When Putti started her college education at the University of Texas in 2008, one of her goals was to build deep relationships. She succeeded in that, but some of her new friends were Christians who were active in a student ministry. During her sophomore year, Putti “hit a wall.” She said, “I began to see that everything I was doing was becoming meaningless. [And] if what I was doing didn't have eternal meaning, then it was all in vain.” She began to think, “If God is real, he should be able to hear my prayers.” Each night she began to pray that he would help her understand what she had been hearing from her friends because it seemed like foolishness to her.

Then one day Putti entered a closet in the student ministry building that had been turned into a prayer room. Inside she found a bowl filled with pieces of paper with the names of the students' friends. One after another she looked at the slips of paper and found her own name written on the slips.

She knew how strongly she had urged her friends not to pray for her and yet they had faithfully loved her and prayed for her anyway. She burst into tears that day in the tiny prayer room. “God was softening my heart then,” she said. The next night she felt that God was asking her for a specific response, so she welcomed Christ into her life.

“All of a sudden,” she said, “I had a desire to go and share with people. God is real, and he has changed my heart.” After that, Putti went to seminary and began studying in preparation for full time ministry (Michelle Tyler, "Ardent atheist becomes passionate Christian evangelist," Latest News from Southwestern, Southwestern Baptist Theological Seminary, 3-25-14; www.PreachingToday.com).

That’s the way it works in God’s world. Just faithfully love people and pray for them. Then, as God gives you opportunity, share what Christ has done for you and watch as He begins to transform the lives of your friends. I know of no greater joy than to see people come to faith in Christ, and that’s what God wants for you!

God’s will for you every day is to drink of His Spirit, worship in spirit and truth, and tell others about His Son. If you pursue just these three desires of God every day, you’ll live a full life without all the hassle and hurry.

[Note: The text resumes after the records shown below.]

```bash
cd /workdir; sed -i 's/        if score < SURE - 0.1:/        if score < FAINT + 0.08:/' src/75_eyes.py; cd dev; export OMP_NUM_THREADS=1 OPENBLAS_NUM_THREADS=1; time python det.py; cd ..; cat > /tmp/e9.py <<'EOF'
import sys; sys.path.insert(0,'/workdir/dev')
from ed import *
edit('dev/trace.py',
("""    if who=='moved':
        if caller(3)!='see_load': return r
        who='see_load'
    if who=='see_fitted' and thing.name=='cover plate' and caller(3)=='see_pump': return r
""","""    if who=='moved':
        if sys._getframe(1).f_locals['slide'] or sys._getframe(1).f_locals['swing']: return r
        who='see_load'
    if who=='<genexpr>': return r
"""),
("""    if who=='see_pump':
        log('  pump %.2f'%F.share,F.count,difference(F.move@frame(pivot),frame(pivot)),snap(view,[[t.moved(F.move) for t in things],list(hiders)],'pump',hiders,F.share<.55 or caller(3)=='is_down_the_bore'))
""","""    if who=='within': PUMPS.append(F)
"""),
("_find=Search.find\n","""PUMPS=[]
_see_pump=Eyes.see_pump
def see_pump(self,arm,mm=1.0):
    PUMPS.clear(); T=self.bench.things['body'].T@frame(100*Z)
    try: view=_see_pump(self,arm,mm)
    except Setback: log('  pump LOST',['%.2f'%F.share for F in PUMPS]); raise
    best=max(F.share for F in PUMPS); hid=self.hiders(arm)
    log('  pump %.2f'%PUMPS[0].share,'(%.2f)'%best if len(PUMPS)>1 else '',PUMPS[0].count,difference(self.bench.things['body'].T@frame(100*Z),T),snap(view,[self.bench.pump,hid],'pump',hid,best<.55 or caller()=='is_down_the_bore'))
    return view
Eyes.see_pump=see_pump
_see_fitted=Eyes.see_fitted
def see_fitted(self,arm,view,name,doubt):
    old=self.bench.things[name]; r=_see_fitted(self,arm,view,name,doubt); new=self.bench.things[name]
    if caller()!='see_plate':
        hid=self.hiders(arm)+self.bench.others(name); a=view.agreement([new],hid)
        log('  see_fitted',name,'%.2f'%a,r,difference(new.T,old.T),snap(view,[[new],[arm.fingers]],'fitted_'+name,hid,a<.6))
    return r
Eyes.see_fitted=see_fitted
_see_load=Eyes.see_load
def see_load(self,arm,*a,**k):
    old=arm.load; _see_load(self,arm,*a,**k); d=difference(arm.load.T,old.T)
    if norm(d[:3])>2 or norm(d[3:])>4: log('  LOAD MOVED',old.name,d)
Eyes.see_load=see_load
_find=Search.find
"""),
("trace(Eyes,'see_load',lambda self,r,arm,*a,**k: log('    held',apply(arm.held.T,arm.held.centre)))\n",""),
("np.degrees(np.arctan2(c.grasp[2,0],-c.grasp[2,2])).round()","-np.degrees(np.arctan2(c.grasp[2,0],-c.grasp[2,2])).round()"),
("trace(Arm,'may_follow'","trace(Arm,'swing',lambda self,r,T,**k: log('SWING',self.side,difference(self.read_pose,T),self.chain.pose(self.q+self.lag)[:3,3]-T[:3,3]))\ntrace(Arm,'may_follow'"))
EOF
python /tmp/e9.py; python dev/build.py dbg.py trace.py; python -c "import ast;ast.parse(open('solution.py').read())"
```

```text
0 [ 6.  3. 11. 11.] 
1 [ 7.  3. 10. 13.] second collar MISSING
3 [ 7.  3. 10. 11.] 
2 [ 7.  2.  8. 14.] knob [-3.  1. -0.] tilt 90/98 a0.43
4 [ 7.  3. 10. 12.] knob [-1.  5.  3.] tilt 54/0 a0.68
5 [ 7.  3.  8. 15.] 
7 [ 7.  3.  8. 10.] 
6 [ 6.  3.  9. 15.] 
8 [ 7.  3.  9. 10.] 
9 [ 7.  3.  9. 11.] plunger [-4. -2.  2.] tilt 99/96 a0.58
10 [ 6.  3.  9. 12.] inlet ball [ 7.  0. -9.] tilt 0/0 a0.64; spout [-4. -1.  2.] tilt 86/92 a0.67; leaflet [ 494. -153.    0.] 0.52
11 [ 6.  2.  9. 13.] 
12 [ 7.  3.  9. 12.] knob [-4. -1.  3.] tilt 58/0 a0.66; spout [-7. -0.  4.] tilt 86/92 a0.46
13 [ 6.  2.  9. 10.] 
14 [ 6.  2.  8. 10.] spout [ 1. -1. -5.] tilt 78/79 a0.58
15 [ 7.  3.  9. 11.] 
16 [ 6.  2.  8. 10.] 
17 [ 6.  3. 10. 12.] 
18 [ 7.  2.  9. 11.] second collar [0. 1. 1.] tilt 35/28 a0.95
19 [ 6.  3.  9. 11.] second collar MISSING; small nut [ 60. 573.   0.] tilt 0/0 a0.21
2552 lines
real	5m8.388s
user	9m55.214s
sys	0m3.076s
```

At the end of His life, Jesus cried out from the cross, “It is finished.” So it must have been a success. But by human standards, his ministry at that point would have been judged a failure (James Martin, Leadership, Vol. 13, no. 3; www.Preaching Today.com).

Don’t worry about what others think. Just do what you know God wants you to do, so that you too can say at the end of your life, “It is finished.”

Or as the Apostle Paul put it at the end of His life: “I have fought the good fight, I have finished the race, I have kept the faith. Henceforth there is laid up for me the crown of righteousness, which the Lord, the righteous judge, will award to me on that day, and not only to me but also to all who have loved his appearing” (1 Timothy 4:7-8).